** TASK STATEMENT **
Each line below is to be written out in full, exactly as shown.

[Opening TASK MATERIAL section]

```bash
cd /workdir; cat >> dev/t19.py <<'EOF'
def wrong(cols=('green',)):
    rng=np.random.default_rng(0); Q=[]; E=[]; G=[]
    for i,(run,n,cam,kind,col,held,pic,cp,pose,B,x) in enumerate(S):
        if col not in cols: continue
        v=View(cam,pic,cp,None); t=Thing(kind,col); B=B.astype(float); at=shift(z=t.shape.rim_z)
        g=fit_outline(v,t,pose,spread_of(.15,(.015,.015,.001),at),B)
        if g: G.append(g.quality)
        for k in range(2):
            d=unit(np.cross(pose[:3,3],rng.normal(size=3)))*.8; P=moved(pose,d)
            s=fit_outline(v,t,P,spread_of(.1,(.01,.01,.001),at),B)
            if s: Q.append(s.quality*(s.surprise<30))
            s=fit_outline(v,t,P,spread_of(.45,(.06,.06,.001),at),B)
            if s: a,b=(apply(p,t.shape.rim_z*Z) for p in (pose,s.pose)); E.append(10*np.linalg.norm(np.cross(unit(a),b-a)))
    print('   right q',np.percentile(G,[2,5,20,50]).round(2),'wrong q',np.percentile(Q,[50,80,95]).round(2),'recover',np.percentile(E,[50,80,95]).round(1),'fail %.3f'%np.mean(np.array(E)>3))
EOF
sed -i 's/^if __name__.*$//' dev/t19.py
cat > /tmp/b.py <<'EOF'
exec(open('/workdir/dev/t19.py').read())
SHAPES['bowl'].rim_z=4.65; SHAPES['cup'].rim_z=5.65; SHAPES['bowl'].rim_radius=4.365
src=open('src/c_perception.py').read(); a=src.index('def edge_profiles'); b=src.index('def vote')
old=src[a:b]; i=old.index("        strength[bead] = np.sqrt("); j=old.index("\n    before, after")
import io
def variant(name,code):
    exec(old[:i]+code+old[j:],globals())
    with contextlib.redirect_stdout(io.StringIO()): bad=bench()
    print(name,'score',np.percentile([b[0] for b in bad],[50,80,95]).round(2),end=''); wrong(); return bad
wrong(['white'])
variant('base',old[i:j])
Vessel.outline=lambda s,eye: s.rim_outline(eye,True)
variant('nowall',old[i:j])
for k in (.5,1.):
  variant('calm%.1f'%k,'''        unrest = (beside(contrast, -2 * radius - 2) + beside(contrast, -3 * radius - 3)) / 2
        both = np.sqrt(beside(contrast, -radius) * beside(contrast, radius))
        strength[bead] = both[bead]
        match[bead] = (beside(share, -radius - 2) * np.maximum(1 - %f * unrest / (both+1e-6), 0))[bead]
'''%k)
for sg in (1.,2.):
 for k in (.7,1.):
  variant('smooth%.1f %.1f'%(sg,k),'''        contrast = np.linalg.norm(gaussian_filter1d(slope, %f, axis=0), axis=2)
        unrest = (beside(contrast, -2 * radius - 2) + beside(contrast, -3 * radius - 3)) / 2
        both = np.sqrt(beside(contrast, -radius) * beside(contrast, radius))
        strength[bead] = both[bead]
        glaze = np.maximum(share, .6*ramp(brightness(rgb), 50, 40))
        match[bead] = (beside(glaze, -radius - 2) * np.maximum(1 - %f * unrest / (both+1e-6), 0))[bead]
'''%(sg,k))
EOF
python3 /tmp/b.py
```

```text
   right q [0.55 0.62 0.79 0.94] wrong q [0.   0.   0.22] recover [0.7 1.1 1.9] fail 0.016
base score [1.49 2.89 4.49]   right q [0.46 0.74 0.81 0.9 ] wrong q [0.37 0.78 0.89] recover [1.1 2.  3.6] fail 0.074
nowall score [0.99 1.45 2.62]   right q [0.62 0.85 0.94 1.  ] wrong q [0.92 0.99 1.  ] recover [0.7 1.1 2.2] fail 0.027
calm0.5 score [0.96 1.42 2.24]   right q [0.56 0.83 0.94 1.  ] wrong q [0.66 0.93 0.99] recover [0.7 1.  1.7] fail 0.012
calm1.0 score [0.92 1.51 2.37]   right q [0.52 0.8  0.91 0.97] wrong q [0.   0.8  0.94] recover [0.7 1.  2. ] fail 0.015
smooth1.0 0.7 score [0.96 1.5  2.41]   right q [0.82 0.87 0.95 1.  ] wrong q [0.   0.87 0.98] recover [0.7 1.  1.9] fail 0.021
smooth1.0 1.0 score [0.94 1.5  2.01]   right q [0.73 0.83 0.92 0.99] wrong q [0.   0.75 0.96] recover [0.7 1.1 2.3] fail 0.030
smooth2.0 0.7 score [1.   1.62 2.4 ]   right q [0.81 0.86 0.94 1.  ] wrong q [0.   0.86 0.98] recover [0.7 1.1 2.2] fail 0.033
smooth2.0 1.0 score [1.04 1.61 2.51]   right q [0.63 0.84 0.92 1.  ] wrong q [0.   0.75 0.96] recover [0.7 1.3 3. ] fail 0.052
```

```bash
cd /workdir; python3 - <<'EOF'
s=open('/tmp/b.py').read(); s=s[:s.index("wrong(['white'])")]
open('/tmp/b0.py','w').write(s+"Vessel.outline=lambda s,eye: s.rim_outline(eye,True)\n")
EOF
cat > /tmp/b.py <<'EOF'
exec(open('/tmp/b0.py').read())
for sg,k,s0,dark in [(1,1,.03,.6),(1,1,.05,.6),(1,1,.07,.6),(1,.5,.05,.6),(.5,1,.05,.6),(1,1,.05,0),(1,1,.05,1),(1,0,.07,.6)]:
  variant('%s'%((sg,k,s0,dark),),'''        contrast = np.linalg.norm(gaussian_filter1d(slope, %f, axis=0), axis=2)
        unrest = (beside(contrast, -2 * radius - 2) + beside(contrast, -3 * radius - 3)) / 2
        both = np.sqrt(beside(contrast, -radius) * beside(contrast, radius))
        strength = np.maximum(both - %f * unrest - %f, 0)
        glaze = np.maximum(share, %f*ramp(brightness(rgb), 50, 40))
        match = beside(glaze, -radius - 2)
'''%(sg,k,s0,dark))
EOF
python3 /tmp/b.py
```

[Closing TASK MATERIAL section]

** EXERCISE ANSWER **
```bash
cd /workdir; cat >> dev/t19.py <<'EOF'
def wrong(cols=('green',)):
    rng=np.random.default_rng(0); Q=[]; E=[]; G=[]
    for i,(run,n,cam,kind,col,held,pic,cp,pose,B,x) in enumerate(S):
        if col not in cols: continue
        v=View(cam,pic,cp,None); t=Thing(kind,col); B=B.astype(float); at=shift(z=t.shape.rim_z)
        g=fit_outline(v,t,pose,spread_of(.15,(.015,.015,.001),at),B)
        if g: G.append(g.quality)
        for k in range(2):
            d=unit(np.cross(pose[:3,3],rng.normal(size=3)))*.8; P=moved(pose,d)
            s=fit_outline(v,t,P,spread_of(.1,(.01,.01,.001),at),B)
            if s: Q.append(s.quality*(s.surprise<30))
            s=fit_outline(v,t,P,spread_of(.45,(.06,.06,.001),at),B)
            if s: a,b=(apply(p,t.shape.rim_z*Z) for p in (pose,s.pose)); E.append(10*np.linalg.norm(np.cross(unit(a),b-a)))
    print('   right q',np.percentile(G,[2,5,20,50]).round(2),'wrong q',np.percentile(Q,[50,80,95]).round(2),'recover',np.percentile(E,[50,80,95]).round(1),'fail %.3f'%np.mean(np.array(E)>3))
EOF
sed -i 's/^if __name__.*$//' dev/t19.py
cat > /tmp/b.py <<'EOF'
exec(open('/workdir/dev/t19.py').read())
SHAPES['bowl'].rim_z=4.65; SHAPES['cup'].rim_z=5.65; SHAPES['bowl'].rim_radius=4.365
src=open('src/c_perception.py').read(); a=src.index('def edge_profiles'); b=src.index('def vote')
old=src[a:b]; i=old.index("        strength[bead] = np.sqrt("); j=old.index("\n    before, after")
import io
def variant(name,code):
    exec(old[:i]+code+old[j:],globals())
    with contextlib.redirect_stdout(io.StringIO()): bad=bench()
    print(name,'score',np.percentile([b[0] for b in bad],[50,80,95]).round(2),end=''); wrong(); return bad
wrong(['white'])
variant('base',old[i:j])
Vessel.outline=lambda s,eye: s.rim_outline(eye,True)
variant('nowall',old[i:j])
for k in (.5,1.):
  variant('calm%.1f'%k,'''        unrest = (beside(contrast, -2 * radius - 2) + beside(contrast, -3 * radius - 3)) / 2
        both = np.sqrt(beside(contrast, -radius) * beside(contrast, radius))
        strength[bead] = both[bead]
        match[bead] = (beside(share, -radius - 2) * np.maximum(1 - %f * unrest / (both+1e-6), 0))[bead]
'''%k)
for sg in (1.,2.):
 for k in (.7,1.):
  variant('smooth%.1f %.1f'%(sg,k),'''        contrast = np.linalg.norm(gaussian_filter1d(slope, %f, axis=0), axis=2)
        unrest = (beside(contrast, -2 * radius - 2) + beside(contrast, -3 * radius - 3)) / 2
        both = np.sqrt(beside(contrast, -radius) * beside(contrast, radius))
        strength[bead] = both[bead]
        glaze = np.maximum(share, .6*ramp(brightness(rgb), 50, 40))
        match[bead] = (beside(glaze, -radius - 2) * np.maximum(1 - %f * unrest / (both+1e-6), 0))[bead]
'''%(sg,k))
EOF
python3 /tmp/b.py
```

```text
   right q [0.55 0.62 0.79 0.94] wrong q [0.   0.   0.22] recover [0.7 1.1 1.9] fail 0.016
base score [1.49 2.89 4.49]   right q [0.46 0.74 0.81 0.9 ] wrong q [0.37 0.78 0.89] recover [1.1 2.  3.6] fail 0.074
nowall score [0.99 1.45 2.62]   right q [0.62 0.85 0.94 1.  ] wrong q [0.92 0.99 1.  ] recover [0.7 1.1 2.2] fail 0.027
calm0.5 score [0.96 1.42 2.24]   right q [0.56 0.83 0.94 1.  ] wrong q [0.66 0.93 0.99] recover [0.7 1.  1.7] fail 0.012
calm1.0 score [0.92 1.51 2.37]   right q [0.52 0.8  0.91 0.97] wrong q [0.   0.8  0.94] recover [0.7 1.  2. ] fail 0.015
smooth1.0 0.7 score [0.96 1.5  2.41]   right q [0.82 0.87 0.95 1.  ] wrong q [0.   0.87 0.98] recover [0.7 1.  1.9] fail 0.021
smooth1.0 1.0 score [0.94 1.5  2.01]   right q [0.73 0.83 0.92 0.99] wrong q [0.   0.75 0.96] recover [0.7 1.1 2.3] fail 0.030
smooth2.0 0.7 score [1.   1.62 2.4 ]   right q [0.81 0.86 0.94 1.  ] wrong q [0.   0.86 0.98] recover [0.7 1.1 2.2] fail 0.033
smooth2.0 1.0 score [1.04 1.61 2.51]   right q [0.63 0.84 0.92 1.  ] wrong q [0.   0.75 0.96] recover [0.7 1.3 3. ] fail 0.052
```

```bash
cd /workdir; python3 - <<'EOF'
s=open('/tmp/b.py').read(); s=s[:s.index("wrong(['white'])")]
open('/tmp/b0.py','w').write(s+"Vessel.outline=lambda s,eye: s.rim_outline(eye,True)\n")
EOF
cat > /tmp/b.py <<'EOF'
exec(open('/tmp/b0.py').read())
for sg,k,s0,dark in [(1,1,.03,.6),(1,1,.05,.6),(1,1,.07,.6),(1,.5,.05,.6),(.5,1,.05,.6),(1,1,.05,0),(1,1,.05,1),(1,0,.07,.6)]:
  variant('%s'%((sg,k,s0,dark),),'''        contrast = np.linalg.norm(gaussian_filter1d(slope, %f, axis=0), axis=2)
        unrest = (beside(contrast, -2 * radius - 2) + beside(contrast, -3 * radius - 3)) / 2
        both = np.sqrt(beside(contrast, -radius) * beside(contrast, radius))
        strength = np.maximum(both - %f * unrest - %f, 0)
        glaze = np.maximum(share, %f*ramp(brightness(rgb), 50, 40))
        match = beside(glaze, -radius - 2)
'''%(sg,k,s0,dark))
EOF
python3 /tmp/b.py
```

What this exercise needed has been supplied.